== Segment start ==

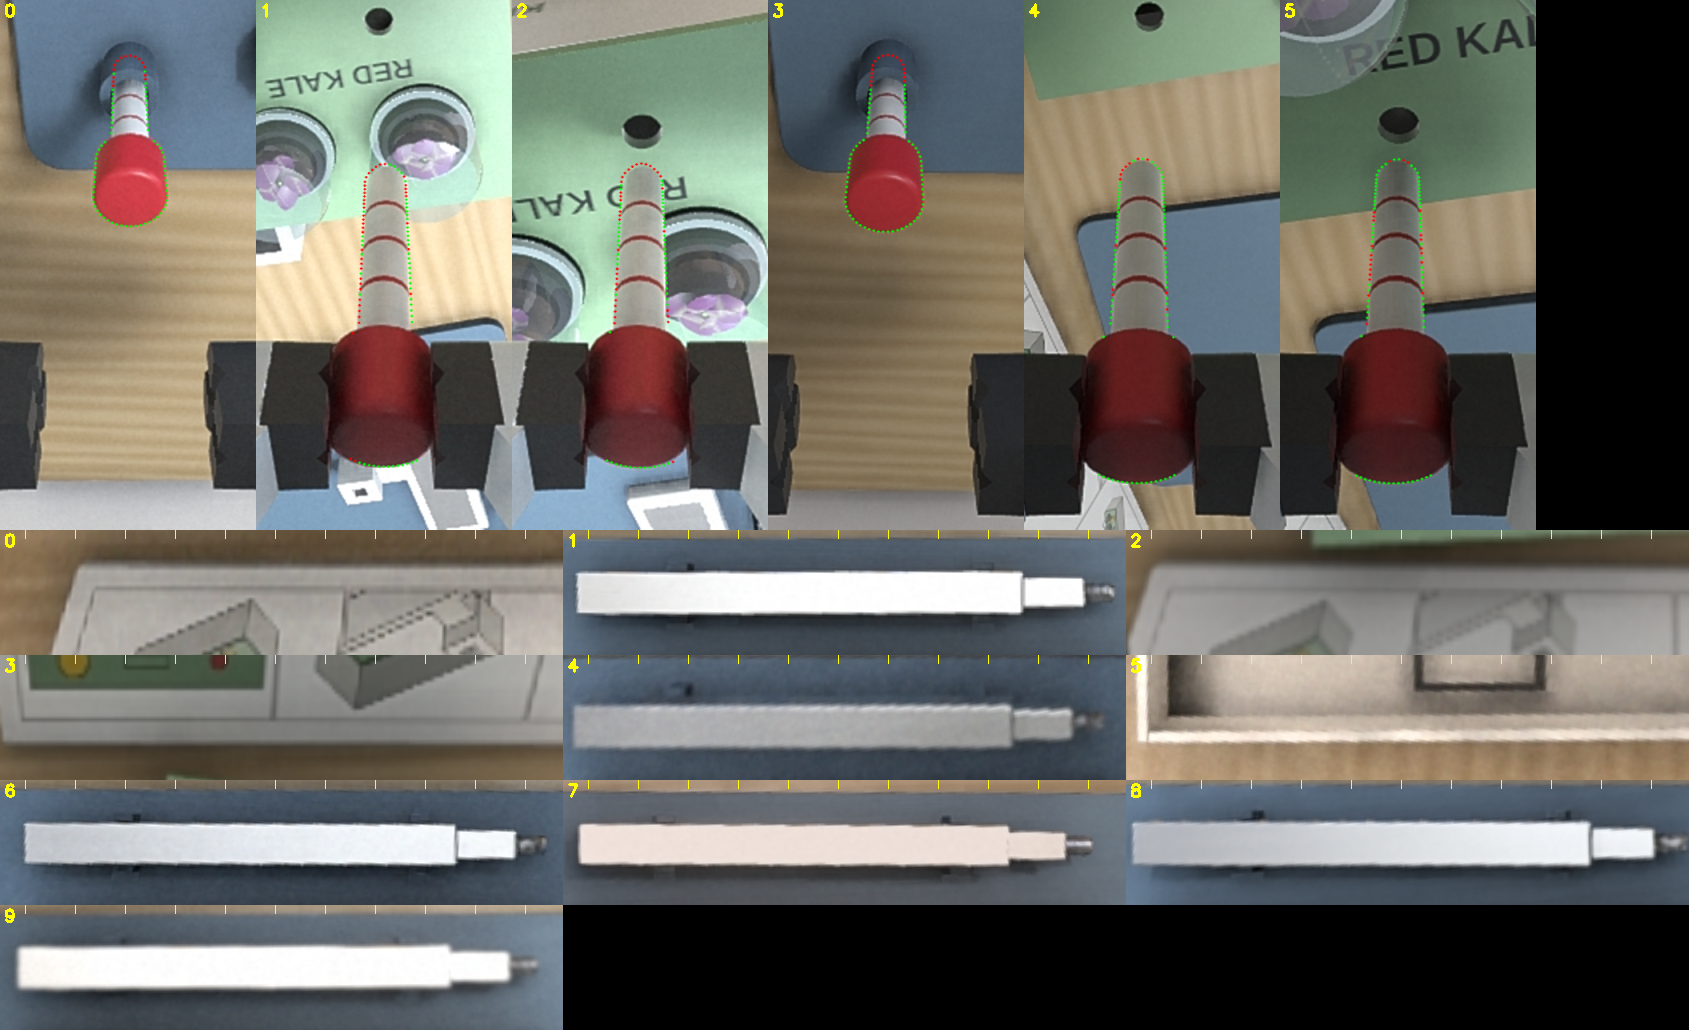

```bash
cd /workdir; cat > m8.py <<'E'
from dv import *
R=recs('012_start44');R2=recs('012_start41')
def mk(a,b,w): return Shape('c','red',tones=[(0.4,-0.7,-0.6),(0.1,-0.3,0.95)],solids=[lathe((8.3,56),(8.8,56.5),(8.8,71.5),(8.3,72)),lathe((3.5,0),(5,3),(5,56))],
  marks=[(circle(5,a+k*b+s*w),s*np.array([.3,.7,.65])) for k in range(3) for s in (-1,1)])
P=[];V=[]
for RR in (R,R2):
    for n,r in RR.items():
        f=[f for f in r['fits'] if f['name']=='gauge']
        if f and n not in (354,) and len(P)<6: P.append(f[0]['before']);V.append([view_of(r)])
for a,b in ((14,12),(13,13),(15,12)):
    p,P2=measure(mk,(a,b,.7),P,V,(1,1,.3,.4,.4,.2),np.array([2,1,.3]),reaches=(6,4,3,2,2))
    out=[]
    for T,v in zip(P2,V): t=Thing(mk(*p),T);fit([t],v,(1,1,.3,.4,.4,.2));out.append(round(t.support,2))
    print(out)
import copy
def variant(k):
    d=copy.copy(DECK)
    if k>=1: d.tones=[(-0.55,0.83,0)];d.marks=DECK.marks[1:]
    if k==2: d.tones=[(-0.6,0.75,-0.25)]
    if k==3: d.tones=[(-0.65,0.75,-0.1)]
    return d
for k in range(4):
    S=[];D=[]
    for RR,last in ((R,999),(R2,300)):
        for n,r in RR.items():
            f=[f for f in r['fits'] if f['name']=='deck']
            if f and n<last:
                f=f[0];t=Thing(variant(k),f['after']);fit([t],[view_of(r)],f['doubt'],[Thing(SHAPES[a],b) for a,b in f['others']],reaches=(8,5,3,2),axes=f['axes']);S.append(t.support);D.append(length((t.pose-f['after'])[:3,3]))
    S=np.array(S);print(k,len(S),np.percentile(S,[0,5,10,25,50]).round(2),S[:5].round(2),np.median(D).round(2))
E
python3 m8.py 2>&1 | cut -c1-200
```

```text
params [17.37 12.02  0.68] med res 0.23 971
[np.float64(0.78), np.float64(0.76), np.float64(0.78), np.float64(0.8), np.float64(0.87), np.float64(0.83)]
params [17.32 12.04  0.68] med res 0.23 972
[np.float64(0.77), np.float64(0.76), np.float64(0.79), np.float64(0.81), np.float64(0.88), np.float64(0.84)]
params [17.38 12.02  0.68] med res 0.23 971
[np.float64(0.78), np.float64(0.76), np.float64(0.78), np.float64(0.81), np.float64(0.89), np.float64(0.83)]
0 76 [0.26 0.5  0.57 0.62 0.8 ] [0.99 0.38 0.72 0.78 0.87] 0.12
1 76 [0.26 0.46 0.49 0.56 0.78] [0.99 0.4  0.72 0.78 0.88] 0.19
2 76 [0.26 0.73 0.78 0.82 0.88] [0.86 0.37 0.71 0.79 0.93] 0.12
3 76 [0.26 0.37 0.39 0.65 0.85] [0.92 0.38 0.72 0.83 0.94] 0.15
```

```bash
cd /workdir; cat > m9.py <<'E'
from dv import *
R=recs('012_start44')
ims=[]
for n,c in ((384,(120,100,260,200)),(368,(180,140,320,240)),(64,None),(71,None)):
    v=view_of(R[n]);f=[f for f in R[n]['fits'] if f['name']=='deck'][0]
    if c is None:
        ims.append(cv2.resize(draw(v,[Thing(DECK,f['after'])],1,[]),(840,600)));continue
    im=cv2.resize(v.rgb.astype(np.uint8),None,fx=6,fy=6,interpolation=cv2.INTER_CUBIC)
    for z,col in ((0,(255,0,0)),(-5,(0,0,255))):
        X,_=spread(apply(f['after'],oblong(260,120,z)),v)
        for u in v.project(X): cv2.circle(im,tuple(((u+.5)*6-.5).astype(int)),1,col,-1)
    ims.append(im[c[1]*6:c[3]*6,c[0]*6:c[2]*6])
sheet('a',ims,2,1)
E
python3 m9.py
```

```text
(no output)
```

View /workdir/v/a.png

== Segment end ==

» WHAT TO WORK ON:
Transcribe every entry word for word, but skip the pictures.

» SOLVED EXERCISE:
```bash
cd /workdir; cat > m8.py <<'E'
from dv import *
R=recs('012_start44');R2=recs('012_start41')
def mk(a,b,w): return Shape('c','red',tones=[(0.4,-0.7,-0.6),(0.1,-0.3,0.95)],solids=[lathe((8.3,56),(8.8,56.5),(8.8,71.5),(8.3,72)),lathe((3.5,0),(5,3),(5,56))],
  marks=[(circle(5,a+k*b+s*w),s*np.array([.3,.7,.65])) for k in range(3) for s in (-1,1)])
P=[];V=[]
for RR in (R,R2):
    for n,r in RR.items():
        f=[f for f in r['fits'] if f['name']=='gauge']
        if f and n not in (354,) and len(P)<6: P.append(f[0]['before']);V.append([view_of(r)])
for a,b in ((14,12),(13,13),(15,12)):
    p,P2=measure(mk,(a,b,.7),P,V,(1,1,.3,.4,.4,.2),np.array([2,1,.3]),reaches=(6,4,3,2,2))
    out=[]
    for T,v in zip(P2,V): t=Thing(mk(*p),T);fit([t],v,(1,1,.3,.4,.4,.2));out.append(round(t.support,2))
    print(out)
import copy
def variant(k):
    d=copy.copy(DECK)
    if k>=1: d.tones=[(-0.55,0.83,0)];d.marks=DECK.marks[1:]
    if k==2: d.tones=[(-0.6,0.75,-0.25)]
    if k==3: d.tones=[(-0.65,0.75,-0.1)]
    return d
for k in range(4):
    S=[];D=[]
    for RR,last in ((R,999),(R2,300)):
        for n,r in RR.items():
            f=[f for f in r['fits'] if f['name']=='deck']
            if f and n<last:
                f=f[0];t=Thing(variant(k),f['after']);fit([t],[view_of(r)],f['doubt'],[Thing(SHAPES[a],b) for a,b in f['others']],reaches=(8,5,3,2),axes=f['axes']);S.append(t.support);D.append(length((t.pose-f['after'])[:3,3]))
    S=np.array(S);print(k,len(S),np.percentile(S,[0,5,10,25,50]).round(2),S[:5].round(2),np.median(D).round(2))
E
python3 m8.py 2>&1 | cut -c1-200
```

```text
params [17.37 12.02  0.68] med res 0.23 971
[np.float64(0.78), np.float64(0.76), np.float64(0.78), np.float64(0.8), np.float64(0.87), np.float64(0.83)]
params [17.32 12.04  0.68] med res 0.23 972
[np.float64(0.77), np.float64(0.76), np.float64(0.79), np.float64(0.81), np.float64(0.88), np.float64(0.84)]
params [17.38 12.02  0.68] med res 0.23 971
[np.float64(0.78), np.float64(0.76), np.float64(0.78), np.float64(0.81), np.float64(0.89), np.float64(0.83)]
0 76 [0.26 0.5  0.57 0.62 0.8 ] [0.99 0.38 0.72 0.78 0.87] 0.12
1 76 [0.26 0.46 0.49 0.56 0.78] [0.99 0.4  0.72 0.78 0.88] 0.19
2 76 [0.26 0.73 0.78 0.82 0.88] [0.86 0.37 0.71 0.79 0.93] 0.12
3 76 [0.26 0.37 0.39 0.65 0.85] [0.92 0.38 0.72 0.83 0.94] 0.15
```

```bash
cd /workdir; cat > m9.py <<'E'
from dv import *
R=recs('012_start44')
ims=[]
for n,c in ((384,(120,100,260,200)),(368,(180,140,320,240)),(64,None),(71,None)):
    v=view_of(R[n]);f=[f for f in R[n]['fits'] if f['name']=='deck'][0]
    if c is None:
        ims.append(cv2.resize(draw(v,[Thing(DECK,f['after'])],1,[]),(840,600)));continue
    im=cv2.resize(v.rgb.astype(np.uint8),None,fx=6,fy=6,interpolation=cv2.INTER_CUBIC)
    for z,col in ((0,(255,0,0)),(-5,(0,0,255))):
        X,_=spread(apply(f['after'],oblong(260,120,z)),v)
        for u in v.project(X): cv2.circle(im,tuple(((u+.5)*6-.5).astype(int)),1,col,-1)
    ims.append(im[c[1]*6:c[3]*6,c[0]*6:c[2]*6])
sheet('a',ims,2,1)
E
python3 m9.py
```

```text
(no output)
```

View /workdir/v/a.png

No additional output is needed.